Like the guards, the women were afraid; unlike the guards, they did not shake or become like dead people.  Fear was an integral, and expected, element of apocalyptic imagery.  

With supernatural insight, the angel knew the women’s intentions.

6 He is not here,
for he has risen – just as he said.  
Come and see the place where he was laid. 

The angel’s message was brief and to the point.  The women did not see Jesus.  There was no explanation what resurrection might mean: essentially it lay beyond human comprehension.  What could be verified humanly was the fact of the empty tomb: they could see the place where he was laid.

Go quickly now and tell his disciples,
‘He has risen from the dead;
he is going before you into Galilee;
you will see him there’.
See, I have told you.”

The women were given a mission.  They were sent as apostles to the disciples to convey the message of resurrection. (The word “apostle” means “one sent”.)

The disciples were to meet Jesus in Galilee, where Jesus would go before them.  Obviously, though the point was not raised explicitly, the disciples, who had earlier denied and deserted Jesus, had not been disowned by Jesus.  Their role, once more, was to follow Jesus, who went ahead of them.

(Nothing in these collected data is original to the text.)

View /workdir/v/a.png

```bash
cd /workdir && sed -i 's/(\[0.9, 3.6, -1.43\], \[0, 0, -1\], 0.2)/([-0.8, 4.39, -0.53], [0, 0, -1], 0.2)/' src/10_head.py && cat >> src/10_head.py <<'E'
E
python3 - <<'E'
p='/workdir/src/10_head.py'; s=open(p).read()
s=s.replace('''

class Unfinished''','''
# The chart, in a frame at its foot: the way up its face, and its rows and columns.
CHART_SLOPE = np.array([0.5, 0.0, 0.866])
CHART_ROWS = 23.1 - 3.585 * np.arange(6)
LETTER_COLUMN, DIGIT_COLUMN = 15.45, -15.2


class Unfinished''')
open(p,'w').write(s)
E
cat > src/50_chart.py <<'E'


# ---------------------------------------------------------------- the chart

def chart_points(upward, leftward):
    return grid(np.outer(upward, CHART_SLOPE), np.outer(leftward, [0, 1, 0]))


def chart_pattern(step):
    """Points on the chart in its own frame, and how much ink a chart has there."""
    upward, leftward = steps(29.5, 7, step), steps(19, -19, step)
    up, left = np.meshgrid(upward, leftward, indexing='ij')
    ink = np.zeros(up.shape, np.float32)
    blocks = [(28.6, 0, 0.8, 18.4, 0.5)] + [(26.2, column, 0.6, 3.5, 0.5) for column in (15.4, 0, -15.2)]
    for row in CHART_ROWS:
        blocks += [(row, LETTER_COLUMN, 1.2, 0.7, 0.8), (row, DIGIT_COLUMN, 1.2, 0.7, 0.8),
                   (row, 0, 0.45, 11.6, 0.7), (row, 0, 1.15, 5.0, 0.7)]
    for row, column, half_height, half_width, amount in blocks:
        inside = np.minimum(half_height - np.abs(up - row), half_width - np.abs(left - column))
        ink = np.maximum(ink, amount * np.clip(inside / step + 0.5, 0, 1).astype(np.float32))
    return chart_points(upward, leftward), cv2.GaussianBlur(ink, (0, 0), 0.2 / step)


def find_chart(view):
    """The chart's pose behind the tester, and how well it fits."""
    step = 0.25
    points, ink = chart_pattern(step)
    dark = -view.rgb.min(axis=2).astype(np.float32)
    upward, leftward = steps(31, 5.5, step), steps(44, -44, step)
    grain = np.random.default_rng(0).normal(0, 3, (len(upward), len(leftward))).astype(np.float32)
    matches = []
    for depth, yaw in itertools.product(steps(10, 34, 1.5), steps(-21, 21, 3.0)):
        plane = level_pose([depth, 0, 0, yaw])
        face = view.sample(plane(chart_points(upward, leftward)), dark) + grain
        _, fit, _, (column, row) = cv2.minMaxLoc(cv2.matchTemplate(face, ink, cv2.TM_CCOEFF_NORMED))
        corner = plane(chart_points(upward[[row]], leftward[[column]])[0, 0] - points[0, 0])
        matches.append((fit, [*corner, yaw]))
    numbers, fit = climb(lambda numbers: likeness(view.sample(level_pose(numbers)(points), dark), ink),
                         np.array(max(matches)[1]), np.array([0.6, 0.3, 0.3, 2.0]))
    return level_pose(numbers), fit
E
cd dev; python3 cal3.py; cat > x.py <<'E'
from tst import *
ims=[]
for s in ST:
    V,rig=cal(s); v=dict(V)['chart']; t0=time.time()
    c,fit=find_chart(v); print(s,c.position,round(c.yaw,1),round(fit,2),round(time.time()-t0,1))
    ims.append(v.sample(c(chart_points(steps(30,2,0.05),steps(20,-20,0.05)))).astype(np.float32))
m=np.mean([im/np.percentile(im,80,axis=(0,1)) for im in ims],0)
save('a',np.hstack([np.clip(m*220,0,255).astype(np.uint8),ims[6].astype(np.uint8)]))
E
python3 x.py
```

8 Immediately they left the tomb,
in awe and great joy,
and ran to tell his disciples.

Unlike Mark, Matthew had the women run (despite their fear) with great joy to tell the disciples.

At this stage, as elsewhere in his narrative, Matthew moved beyond his reliance on the text of Mark’s Gospel. 

Like Luke (who was writing his own Gospel at about the same time as Matthew), and John (who would write some time later), Matthew felt the need to make explicit the influence of the risen Christ, firstly, on the disciples and, later, on the Christian community after them.  He kept to his medium of story, rather than attempt to explain theologically what was, in fact, beyond explanation.

The early tradition was consistent that women were the first to hear the message of resurrection.  One of those women was Mary Magdalene – of whom nothing else had been said in Matthew’s Gospel before the account of Jesus’ passion.

Matthew 28:9-10     Jesus Meets the Women Disciples

9 And there was Jesus coming to meet them.  
He greeted them, saying, “Rejoice!”  
They came up to him,
gripped his feet and knelt before him.  
10 Then Jesus said to them, “Have no fear!
Go and tell my brothers
that they are to go back to Galilee,
and they will see me there.”

Not only were the women the first to hear the message of resurrection from an angel; for Matthew, they were the first, too, to see the risen Jesus.

Jesus’ greeting to them was low key – simply, Rejoice!

Their response was to kneel before – which was the fitting reaction of all who believed the glorified status of the risen Jesus.  (The same response had been recorded earlier in the narrative of various people, in anticipation, as it were, of what was properly Christian faith.)

Matthew included the detail that they gripped his feet.  This may have been his way of insisting that Jesus, who had been raised, was neither a spirit nor a visionary figure, but the same real Jesus whom they had known and loved before his death.

Jesus’ words developed the message given by the angel: Jesus called the former deserters his brothers.  That was the first and only time in the whole Gospel narrative that Jesus referred to the disciples in that intimate way.  Its inclusion reflected Matthew’s insight into the nature of the relationship between Jesus and all those who would become his followers.  With Jesus they could now share the risen life given to him by his Father - with him, sons and daughters of God and brothers and sisters of Jesus. The deserted and risen Jesus had no enemies.  His redemptive response to the sin of the world was forgiveness.  Jesus had learnt perfectly the heart of his Father.  His love excluded no one.